Dr Nitin Kapoor and Dr Sanjay Kalra
Obesity must be judged by biology and metabolic risk—not by the number on the weighing scale.
The clinic offers quiet reminders that disease rarely conforms to neat definitions. A patient with a “normal” BMI may carry visceral fat, insulin resistance, and early vascular changes. Another with a higher BMI may be metabolically resilient, protected by muscle mass and favorable fat distribution. Weight, we discover again and again, is not the diagnosis. Biology is.

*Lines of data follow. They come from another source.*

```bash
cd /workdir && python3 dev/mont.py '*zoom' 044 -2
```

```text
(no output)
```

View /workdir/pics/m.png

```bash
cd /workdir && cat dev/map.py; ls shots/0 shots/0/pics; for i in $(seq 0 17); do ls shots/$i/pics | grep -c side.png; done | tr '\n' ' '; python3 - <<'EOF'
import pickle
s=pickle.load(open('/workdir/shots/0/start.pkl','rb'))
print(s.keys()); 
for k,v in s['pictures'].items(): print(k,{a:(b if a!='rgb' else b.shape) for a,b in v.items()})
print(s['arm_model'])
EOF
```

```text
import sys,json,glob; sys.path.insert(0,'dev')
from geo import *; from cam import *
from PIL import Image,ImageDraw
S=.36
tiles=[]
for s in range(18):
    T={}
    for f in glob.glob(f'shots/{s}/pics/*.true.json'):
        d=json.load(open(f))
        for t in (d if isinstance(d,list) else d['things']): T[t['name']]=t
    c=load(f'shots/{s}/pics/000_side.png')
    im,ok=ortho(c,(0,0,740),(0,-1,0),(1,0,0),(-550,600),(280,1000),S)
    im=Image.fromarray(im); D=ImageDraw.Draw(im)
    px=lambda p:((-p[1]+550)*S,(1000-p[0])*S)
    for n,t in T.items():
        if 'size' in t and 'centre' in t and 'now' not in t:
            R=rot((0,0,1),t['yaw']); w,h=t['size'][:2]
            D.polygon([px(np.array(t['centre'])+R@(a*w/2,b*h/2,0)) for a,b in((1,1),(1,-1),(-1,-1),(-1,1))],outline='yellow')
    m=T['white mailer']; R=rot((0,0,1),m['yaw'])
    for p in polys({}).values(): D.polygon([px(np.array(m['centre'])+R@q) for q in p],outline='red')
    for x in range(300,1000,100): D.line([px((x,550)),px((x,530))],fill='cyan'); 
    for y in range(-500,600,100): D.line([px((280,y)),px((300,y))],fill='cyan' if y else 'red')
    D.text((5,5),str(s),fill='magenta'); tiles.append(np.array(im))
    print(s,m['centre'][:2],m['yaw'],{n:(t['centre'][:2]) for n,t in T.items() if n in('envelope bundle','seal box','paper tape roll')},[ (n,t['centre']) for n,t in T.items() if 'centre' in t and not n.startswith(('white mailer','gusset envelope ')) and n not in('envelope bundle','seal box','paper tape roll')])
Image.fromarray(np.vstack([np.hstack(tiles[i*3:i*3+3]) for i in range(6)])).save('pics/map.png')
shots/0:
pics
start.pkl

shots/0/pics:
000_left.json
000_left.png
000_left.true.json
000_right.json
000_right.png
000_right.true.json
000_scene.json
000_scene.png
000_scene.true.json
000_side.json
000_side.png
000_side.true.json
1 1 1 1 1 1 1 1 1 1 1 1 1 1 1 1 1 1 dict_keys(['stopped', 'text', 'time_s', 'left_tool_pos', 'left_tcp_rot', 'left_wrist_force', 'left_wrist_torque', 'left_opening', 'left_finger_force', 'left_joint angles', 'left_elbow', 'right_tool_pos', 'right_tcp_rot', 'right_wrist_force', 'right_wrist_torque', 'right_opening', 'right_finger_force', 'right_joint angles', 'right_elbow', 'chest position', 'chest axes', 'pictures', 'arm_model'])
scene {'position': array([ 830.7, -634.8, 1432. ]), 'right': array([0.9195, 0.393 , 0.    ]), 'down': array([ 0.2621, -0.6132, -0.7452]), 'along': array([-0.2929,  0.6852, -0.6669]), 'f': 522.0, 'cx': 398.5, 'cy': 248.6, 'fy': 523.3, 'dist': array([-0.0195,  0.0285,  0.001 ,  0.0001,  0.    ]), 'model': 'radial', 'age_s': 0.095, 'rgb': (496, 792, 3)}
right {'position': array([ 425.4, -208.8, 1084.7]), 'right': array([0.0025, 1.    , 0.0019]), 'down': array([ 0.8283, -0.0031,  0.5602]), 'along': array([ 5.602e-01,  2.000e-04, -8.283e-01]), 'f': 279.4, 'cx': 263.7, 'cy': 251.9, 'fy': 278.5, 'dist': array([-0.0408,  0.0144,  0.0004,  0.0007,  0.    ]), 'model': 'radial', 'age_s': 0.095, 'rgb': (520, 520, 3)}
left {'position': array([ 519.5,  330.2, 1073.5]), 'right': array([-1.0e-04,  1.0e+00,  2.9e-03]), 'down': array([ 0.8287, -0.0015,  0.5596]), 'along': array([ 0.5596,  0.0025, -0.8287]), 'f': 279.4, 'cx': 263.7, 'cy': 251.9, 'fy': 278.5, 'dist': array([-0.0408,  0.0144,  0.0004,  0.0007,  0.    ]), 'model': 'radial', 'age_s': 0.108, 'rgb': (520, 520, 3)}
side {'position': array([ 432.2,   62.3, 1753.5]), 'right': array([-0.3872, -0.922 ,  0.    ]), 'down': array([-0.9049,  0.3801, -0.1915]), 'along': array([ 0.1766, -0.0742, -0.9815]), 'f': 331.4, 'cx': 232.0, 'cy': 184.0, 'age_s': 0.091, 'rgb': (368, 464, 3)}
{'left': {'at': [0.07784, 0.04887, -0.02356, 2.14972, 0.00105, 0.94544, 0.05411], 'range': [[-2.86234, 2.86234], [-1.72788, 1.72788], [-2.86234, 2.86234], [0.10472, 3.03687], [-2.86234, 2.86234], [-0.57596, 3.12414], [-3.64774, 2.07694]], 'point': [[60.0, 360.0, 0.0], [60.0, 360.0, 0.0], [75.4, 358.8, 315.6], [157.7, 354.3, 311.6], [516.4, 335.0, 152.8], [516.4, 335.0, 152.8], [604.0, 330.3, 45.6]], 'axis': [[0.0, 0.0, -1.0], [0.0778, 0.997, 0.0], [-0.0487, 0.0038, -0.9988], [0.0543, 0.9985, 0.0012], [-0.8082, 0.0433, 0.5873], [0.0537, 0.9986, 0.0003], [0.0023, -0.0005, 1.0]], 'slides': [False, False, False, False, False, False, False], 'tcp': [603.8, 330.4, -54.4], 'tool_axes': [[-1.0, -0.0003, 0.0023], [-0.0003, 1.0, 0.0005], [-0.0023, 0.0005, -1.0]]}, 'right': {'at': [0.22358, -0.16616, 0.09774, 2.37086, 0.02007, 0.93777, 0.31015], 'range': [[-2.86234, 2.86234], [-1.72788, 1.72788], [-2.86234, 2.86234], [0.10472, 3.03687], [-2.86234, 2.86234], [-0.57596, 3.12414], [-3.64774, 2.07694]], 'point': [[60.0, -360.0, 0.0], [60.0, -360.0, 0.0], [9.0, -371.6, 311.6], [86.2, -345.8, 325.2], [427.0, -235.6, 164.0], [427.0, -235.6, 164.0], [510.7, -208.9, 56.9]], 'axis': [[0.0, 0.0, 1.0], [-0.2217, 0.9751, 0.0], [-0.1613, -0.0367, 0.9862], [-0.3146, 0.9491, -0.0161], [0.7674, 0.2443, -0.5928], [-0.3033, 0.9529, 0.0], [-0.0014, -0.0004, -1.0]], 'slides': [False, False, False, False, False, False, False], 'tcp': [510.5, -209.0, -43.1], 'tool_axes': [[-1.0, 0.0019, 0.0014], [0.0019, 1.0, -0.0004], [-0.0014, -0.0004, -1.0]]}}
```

Percent body fat offers a sharper lens. Metabolic risk rises not because a scale crosses a threshold, but when adiposity fuels inflammation, hormonal dysregulation, and impaired metabolic pathways. Men tipping beyond ~30% body fat and women above ~42% often enter that zone where cardiometabolic risk accelerates. Meanwhile, individuals below ~18% and ~30% rarely show biochemical signs of metabolic derailment. These patterns challenge the reflexive use of BMI as the gatekeeper of obesity care.
In practice, the implication is simple: look past appearance and arithmetic. Body composition, waist circumference, clinical context, and metabolic markers matter. Obesity is a disease of adiposity and its consequences — not of size alone. As clinicians, the task is clear. See the physiology, not the silhouette. Treat the risk, not the number.
The scale is a starting point, not the truth.